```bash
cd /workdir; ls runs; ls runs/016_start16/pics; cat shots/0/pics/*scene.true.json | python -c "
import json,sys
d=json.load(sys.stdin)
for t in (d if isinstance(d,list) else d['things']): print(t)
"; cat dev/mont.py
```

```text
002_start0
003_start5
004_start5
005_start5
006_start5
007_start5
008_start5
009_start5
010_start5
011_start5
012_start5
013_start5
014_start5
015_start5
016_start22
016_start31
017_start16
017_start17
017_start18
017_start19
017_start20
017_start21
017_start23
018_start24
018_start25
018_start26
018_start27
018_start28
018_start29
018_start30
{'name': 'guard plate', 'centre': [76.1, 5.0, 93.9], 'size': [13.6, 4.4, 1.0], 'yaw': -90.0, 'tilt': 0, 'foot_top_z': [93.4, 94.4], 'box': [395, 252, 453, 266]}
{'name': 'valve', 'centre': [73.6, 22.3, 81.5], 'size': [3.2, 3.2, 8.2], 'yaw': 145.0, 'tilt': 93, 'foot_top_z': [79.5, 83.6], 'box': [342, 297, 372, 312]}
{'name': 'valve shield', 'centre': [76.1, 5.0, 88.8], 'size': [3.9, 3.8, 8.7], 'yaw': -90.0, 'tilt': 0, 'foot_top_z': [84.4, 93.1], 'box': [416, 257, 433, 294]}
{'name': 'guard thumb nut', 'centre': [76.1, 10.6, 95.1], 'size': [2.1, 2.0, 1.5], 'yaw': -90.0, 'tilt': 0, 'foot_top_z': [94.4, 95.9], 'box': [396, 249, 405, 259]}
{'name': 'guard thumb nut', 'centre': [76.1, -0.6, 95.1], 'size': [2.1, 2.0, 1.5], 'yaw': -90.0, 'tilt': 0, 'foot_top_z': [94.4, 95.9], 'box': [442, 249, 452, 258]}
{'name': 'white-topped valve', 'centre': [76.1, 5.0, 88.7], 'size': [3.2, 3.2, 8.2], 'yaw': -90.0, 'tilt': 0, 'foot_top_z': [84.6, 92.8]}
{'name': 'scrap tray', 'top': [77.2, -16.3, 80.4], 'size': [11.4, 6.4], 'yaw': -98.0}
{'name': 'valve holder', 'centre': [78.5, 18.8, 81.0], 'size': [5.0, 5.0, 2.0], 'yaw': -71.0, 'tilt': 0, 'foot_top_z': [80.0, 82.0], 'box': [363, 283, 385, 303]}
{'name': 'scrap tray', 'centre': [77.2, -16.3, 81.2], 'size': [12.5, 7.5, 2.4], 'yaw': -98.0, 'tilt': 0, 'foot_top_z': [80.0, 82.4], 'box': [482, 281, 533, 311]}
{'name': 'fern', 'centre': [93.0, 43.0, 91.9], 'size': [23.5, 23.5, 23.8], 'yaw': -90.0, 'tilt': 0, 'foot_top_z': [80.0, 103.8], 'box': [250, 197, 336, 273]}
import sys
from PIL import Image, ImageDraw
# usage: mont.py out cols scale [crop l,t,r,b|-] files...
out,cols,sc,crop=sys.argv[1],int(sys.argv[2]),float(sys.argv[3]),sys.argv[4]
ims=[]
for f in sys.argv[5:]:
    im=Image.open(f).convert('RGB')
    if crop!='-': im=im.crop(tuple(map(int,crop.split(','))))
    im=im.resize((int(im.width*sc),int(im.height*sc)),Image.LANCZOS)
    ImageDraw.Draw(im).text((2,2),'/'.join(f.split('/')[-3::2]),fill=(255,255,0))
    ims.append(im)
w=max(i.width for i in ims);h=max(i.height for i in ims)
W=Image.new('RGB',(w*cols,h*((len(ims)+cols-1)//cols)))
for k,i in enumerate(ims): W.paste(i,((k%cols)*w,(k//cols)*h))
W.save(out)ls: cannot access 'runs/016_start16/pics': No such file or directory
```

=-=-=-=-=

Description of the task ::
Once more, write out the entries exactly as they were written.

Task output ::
```bash
cd /workdir; ls runs; ls runs/016_start16/pics; cat shots/0/pics/*scene.true.json | python -c "
import json,sys
d=json.load(sys.stdin)
for t in (d if isinstance(d,list) else d['things']): print(t)
"; cat dev/mont.py
```

```text
002_start0
003_start5
004_start5
005_start5
006_start5
007_start5
008_start5
009_start5
010_start5
011_start5
012_start5
013_start5
014_start5
015_start5
016_start22
016_start31
017_start16
017_start17
017_start18
017_start19
017_start20
017_start21
017_start23
018_start24
018_start25
018_start26
018_start27
018_start28
018_start29
018_start30
{'name': 'guard plate', 'centre': [76.1, 5.0, 93.9], 'size': [13.6, 4.4, 1.0], 'yaw': -90.0, 'tilt': 0, 'foot_top_z': [93.4, 94.4], 'box': [395, 252, 453, 266]}
{'name': 'valve', 'centre': [73.6, 22.3, 81.5], 'size': [3.2, 3.2, 8.2], 'yaw': 145.0, 'tilt': 93, 'foot_top_z': [79.5, 83.6], 'box': [342, 297, 372, 312]}
{'name': 'valve shield', 'centre': [76.1, 5.0, 88.8], 'size': [3.9, 3.8, 8.7], 'yaw': -90.0, 'tilt': 0, 'foot_top_z': [84.4, 93.1], 'box': [416, 257, 433, 294]}
{'name': 'guard thumb nut', 'centre': [76.1, 10.6, 95.1], 'size': [2.1, 2.0, 1.5], 'yaw': -90.0, 'tilt': 0, 'foot_top_z': [94.4, 95.9], 'box': [396, 249, 405, 259]}
{'name': 'guard thumb nut', 'centre': [76.1, -0.6, 95.1], 'size': [2.1, 2.0, 1.5], 'yaw': -90.0, 'tilt': 0, 'foot_top_z': [94.4, 95.9], 'box': [442, 249, 452, 258]}
{'name': 'white-topped valve', 'centre': [76.1, 5.0, 88.7], 'size': [3.2, 3.2, 8.2], 'yaw': -90.0, 'tilt': 0, 'foot_top_z': [84.6, 92.8]}
{'name': 'scrap tray', 'top': [77.2, -16.3, 80.4], 'size': [11.4, 6.4], 'yaw': -98.0}
{'name': 'valve holder', 'centre': [78.5, 18.8, 81.0], 'size': [5.0, 5.0, 2.0], 'yaw': -71.0, 'tilt': 0, 'foot_top_z': [80.0, 82.0], 'box': [363, 283, 385, 303]}
{'name': 'scrap tray', 'centre': [77.2, -16.3, 81.2], 'size': [12.5, 7.5, 2.4], 'yaw': -98.0, 'tilt': 0, 'foot_top_z': [80.0, 82.4], 'box': [482, 281, 533, 311]}
{'name': 'fern', 'centre': [93.0, 43.0, 91.9], 'size': [23.5, 23.5, 23.8], 'yaw': -90.0, 'tilt': 0, 'foot_top_z': [80.0, 103.8], 'box': [250, 197, 336, 273]}
import sys
from PIL import Image, ImageDraw
# usage: mont.py out cols scale [crop l,t,r,b|-] files...
out,cols,sc,crop=sys.argv[1],int(sys.argv[2]),float(sys.argv[3]),sys.argv[4]
ims=[]
for f in sys.argv[5:]:
    im=Image.open(f).convert('RGB')
    if crop!='-': im=im.crop(tuple(map(int,crop.split(','))))
    im=im.resize((int(im.width*sc),int(im.height*sc)),Image.LANCZOS)
    ImageDraw.Draw(im).text((2,2),'/'.join(f.split('/')[-3::2]),fill=(255,255,0))
    ims.append(im)
w=max(i.width for i in ims);h=max(i.height for i in ims)
W=Image.new('RGB',(w*cols,h*((len(ims)+cols-1)//cols)))
for k,i in enumerate(ims): W.paste(i,((k%cols)*w,(k//cols)*h))
W.save(out)ls: cannot access 'runs/016_start16/pics': No such file or directory
```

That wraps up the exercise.